Gene transfer in human hematopoietic stem cells (HSCs) has great potential for both gene therapy and the understanding of hematopoiesis. As HSCs have extensive proliferative capacities, stable gene transfer should include genomic integration of the transgene. Lentiviral vectors are now preferred to oncoretroviral vectors especially because they integrate in nondividing cells such as HSCs, thereby avoiding the use of prolonged cytokine stimulation. Human immunodeficiency virus type-1 (HIV-1) has evolved a complex reverse transcription strategy including a central strand displacement event controlled in cis by the central polypurine tract (cPPT) and the central termination sequence (CTS).
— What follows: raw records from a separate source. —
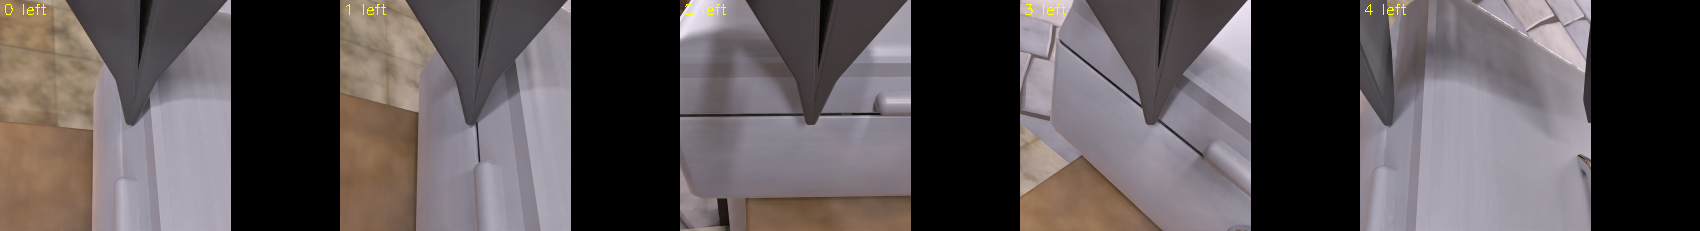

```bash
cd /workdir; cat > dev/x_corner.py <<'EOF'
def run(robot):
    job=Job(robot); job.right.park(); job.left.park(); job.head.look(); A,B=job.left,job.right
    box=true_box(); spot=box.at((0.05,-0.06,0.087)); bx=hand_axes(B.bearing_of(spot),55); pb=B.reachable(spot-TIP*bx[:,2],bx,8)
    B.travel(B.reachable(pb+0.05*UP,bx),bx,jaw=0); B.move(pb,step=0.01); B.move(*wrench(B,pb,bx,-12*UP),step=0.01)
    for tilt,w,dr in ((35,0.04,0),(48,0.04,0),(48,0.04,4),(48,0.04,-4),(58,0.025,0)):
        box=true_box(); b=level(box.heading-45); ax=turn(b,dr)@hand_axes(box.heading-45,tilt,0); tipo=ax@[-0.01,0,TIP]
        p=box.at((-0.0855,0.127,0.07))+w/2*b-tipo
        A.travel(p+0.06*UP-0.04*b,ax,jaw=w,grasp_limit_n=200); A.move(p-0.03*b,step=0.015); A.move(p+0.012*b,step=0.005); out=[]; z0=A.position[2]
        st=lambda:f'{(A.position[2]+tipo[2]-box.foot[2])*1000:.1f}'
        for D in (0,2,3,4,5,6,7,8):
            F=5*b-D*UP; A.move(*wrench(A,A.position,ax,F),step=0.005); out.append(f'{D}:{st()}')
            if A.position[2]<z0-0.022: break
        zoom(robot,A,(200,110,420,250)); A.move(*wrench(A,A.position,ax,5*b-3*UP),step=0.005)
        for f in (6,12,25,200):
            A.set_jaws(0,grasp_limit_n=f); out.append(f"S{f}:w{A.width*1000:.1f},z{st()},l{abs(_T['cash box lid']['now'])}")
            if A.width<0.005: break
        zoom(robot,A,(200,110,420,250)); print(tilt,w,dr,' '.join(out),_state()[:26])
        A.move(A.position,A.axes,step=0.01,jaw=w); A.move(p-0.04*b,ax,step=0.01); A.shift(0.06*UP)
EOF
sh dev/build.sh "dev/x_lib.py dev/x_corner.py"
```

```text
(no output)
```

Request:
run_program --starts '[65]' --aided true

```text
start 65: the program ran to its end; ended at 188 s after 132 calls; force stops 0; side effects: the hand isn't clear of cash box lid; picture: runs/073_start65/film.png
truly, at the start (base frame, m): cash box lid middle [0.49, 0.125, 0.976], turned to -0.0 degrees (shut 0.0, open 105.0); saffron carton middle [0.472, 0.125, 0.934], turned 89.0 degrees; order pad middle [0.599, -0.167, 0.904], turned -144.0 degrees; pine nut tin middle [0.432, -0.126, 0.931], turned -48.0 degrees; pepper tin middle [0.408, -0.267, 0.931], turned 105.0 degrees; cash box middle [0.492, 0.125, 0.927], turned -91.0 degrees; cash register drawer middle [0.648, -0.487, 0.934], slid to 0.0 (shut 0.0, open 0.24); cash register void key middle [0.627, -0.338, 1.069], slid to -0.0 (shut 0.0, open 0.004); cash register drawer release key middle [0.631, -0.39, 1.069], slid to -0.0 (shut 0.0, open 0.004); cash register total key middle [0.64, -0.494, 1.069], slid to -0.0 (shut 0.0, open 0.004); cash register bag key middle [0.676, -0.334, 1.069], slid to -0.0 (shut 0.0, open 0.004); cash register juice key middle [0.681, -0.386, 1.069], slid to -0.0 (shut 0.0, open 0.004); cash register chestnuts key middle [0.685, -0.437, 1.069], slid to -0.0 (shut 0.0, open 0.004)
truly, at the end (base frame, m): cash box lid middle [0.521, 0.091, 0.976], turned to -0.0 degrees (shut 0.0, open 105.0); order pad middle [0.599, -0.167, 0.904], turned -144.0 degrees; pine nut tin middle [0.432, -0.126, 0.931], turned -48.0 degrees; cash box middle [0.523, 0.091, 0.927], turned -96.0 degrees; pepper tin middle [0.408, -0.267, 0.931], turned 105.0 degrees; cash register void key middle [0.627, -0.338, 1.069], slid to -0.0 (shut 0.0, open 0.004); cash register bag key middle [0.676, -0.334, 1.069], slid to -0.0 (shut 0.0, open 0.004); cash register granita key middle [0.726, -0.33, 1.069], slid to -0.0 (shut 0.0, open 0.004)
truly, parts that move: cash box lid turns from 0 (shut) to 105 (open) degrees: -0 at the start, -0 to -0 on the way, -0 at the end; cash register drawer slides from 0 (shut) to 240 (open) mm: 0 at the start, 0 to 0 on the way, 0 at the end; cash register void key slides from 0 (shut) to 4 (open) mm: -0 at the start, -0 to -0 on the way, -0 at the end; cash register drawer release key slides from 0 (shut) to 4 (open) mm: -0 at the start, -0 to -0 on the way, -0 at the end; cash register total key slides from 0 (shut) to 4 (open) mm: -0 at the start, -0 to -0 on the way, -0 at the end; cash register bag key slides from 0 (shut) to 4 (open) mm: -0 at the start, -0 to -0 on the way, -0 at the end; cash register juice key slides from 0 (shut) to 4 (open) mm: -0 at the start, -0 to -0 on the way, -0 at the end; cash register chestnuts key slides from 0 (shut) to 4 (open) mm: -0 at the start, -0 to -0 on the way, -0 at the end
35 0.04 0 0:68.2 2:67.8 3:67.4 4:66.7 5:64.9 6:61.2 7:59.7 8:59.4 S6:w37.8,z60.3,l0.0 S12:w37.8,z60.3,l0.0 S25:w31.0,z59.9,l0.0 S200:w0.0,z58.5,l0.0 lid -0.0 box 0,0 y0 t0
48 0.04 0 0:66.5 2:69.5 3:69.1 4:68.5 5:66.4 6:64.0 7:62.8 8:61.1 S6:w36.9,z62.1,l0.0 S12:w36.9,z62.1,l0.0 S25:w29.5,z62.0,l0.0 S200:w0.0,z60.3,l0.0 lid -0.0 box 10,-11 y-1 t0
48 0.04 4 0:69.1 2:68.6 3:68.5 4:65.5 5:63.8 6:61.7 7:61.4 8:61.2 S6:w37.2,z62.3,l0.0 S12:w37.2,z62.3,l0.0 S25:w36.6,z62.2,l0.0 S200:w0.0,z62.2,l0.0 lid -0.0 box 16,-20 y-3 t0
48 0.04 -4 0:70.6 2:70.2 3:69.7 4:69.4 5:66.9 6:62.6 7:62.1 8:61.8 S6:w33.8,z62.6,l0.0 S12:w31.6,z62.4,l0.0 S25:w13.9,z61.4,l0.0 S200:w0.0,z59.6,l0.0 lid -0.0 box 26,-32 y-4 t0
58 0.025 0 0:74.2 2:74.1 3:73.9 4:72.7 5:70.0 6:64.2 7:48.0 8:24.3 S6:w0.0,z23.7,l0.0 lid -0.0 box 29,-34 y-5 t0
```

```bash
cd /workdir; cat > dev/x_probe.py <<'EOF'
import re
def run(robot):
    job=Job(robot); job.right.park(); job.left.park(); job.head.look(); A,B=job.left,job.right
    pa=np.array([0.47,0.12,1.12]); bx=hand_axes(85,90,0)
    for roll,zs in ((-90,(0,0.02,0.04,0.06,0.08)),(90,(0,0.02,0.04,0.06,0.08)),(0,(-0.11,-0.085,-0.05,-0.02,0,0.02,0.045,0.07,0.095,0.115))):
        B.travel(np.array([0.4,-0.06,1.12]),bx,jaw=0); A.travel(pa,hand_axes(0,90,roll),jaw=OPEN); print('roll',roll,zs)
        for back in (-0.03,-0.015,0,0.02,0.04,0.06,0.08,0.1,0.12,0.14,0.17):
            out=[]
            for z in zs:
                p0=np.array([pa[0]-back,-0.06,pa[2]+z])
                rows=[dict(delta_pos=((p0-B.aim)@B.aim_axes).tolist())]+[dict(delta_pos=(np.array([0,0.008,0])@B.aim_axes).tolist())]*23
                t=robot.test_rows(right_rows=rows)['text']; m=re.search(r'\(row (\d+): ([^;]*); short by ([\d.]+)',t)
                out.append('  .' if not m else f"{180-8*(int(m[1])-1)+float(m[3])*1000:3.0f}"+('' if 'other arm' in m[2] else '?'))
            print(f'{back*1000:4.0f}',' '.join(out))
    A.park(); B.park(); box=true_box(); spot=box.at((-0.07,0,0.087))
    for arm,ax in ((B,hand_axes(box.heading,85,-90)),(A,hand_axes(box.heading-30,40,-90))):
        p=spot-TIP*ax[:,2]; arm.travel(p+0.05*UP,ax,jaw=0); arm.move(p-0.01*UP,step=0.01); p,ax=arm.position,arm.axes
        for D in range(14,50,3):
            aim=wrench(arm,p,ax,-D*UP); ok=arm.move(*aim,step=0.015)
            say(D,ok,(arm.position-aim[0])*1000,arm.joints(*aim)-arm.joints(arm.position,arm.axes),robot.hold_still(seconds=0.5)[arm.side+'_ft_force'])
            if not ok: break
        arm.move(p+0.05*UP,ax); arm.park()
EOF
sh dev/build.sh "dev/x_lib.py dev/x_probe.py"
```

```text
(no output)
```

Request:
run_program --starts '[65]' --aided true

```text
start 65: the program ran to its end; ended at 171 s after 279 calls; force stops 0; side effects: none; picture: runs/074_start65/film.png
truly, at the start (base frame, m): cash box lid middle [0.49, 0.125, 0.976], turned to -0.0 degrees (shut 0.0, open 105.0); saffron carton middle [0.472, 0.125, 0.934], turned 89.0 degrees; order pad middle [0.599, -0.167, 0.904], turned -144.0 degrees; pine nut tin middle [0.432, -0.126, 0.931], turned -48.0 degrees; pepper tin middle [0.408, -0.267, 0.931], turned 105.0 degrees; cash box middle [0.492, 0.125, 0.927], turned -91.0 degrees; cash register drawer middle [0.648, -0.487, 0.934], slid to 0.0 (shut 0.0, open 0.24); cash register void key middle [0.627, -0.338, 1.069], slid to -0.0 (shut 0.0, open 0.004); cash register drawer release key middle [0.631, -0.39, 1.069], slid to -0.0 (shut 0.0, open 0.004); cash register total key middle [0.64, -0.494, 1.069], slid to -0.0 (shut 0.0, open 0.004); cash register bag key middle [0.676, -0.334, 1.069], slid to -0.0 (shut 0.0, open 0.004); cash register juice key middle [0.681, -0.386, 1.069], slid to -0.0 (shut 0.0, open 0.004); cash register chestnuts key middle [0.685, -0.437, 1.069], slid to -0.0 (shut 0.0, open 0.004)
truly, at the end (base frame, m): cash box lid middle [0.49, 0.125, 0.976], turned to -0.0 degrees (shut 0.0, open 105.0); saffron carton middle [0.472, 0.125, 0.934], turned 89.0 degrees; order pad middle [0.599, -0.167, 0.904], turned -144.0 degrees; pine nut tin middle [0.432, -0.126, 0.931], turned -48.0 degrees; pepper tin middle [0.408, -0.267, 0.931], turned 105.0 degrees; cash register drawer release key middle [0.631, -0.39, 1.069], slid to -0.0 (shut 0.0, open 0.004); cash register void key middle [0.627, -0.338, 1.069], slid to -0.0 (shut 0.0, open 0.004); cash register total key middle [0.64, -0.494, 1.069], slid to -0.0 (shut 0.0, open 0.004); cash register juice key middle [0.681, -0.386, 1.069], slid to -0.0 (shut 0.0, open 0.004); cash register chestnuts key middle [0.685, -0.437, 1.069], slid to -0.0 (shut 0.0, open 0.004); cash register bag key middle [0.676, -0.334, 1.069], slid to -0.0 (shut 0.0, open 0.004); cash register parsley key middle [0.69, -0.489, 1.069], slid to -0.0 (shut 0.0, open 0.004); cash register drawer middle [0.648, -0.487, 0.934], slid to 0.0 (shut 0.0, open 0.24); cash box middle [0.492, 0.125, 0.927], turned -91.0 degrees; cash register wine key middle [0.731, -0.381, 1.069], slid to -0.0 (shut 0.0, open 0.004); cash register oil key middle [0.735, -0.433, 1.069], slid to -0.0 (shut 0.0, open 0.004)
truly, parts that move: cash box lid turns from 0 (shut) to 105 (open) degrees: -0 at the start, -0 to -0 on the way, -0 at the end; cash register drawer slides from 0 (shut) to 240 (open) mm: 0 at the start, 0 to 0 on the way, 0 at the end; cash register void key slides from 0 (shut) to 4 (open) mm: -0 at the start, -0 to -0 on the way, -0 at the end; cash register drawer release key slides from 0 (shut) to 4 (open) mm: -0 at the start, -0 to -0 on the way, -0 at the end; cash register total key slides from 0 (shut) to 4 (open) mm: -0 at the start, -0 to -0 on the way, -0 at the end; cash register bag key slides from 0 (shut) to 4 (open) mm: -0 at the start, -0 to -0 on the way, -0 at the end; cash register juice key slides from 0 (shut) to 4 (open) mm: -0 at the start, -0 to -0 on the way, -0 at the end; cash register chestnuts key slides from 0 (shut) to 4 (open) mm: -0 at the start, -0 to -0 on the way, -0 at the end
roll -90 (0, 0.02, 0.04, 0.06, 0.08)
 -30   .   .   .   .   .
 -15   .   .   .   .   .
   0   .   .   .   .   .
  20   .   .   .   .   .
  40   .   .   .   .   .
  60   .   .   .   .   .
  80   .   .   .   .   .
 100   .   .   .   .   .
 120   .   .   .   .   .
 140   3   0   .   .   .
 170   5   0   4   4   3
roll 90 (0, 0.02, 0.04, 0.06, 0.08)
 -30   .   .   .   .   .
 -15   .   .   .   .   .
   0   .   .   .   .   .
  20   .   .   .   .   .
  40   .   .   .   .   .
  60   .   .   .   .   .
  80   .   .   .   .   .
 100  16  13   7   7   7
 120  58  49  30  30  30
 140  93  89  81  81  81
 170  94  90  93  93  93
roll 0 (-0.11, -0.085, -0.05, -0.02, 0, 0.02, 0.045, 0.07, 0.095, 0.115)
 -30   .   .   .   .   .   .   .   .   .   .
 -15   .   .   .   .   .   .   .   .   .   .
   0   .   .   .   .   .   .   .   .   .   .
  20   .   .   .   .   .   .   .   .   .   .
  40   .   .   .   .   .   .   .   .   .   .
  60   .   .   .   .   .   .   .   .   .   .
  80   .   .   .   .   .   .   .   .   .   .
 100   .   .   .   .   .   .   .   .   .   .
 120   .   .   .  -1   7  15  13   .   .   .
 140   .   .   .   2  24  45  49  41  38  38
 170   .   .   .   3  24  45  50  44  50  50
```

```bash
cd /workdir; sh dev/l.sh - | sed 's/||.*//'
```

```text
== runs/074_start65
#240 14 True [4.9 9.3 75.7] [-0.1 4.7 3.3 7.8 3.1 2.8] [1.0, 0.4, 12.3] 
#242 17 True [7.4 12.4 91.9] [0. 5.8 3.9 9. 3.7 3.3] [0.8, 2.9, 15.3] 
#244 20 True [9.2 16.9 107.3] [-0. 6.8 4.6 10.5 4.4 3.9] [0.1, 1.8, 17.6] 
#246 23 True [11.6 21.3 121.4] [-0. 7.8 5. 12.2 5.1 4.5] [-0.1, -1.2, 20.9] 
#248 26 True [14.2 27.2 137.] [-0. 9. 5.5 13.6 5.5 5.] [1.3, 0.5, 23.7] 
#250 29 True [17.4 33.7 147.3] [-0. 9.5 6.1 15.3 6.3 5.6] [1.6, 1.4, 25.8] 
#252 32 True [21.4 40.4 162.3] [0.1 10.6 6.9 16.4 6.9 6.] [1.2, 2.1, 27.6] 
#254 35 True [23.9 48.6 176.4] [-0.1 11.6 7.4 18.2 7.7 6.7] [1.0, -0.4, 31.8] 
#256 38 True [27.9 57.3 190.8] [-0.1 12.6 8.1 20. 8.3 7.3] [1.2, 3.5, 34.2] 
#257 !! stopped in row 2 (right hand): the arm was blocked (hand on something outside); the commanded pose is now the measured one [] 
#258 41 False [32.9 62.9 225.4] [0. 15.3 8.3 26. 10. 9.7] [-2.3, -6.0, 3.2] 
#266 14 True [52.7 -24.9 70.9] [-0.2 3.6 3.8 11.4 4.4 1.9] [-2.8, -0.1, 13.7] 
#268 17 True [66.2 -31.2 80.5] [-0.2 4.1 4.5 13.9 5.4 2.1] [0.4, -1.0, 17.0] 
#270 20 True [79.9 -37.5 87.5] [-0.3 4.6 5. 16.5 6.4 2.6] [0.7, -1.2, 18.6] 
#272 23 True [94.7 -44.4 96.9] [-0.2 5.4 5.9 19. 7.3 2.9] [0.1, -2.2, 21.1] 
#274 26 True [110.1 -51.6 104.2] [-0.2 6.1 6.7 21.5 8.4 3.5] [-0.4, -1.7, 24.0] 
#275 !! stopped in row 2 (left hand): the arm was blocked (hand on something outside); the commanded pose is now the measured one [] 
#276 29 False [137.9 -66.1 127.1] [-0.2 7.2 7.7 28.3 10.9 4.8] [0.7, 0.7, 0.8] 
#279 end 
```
This creates, at the center of HIV-1 linear DNA molecules, a 99-nucleotide-long plus-strand overlap, the DNA flap, which acts as a cis-determinant of HIV-1 genome nuclear import. The reinsertion of the DNA flap sequence in an HIV-derived lentiviral vector promotes a striking increase of gene transduction efficiency in human CD34(+) hematopoietic cells, and the complementation of the nuclear import defect present in the parental vector accounts for this result. In a short ex vivo protocol, the flap-containing vector allows efficient transduction of the whole hierarchy of human HSCs including both slow-dividing or nondividing HSCs that have multiple lymphoid and myeloid potentials and primitive cells with long-term engraftment ability in nonobese diabetic/severe combined immunodeficiency mice (NOD/SCID).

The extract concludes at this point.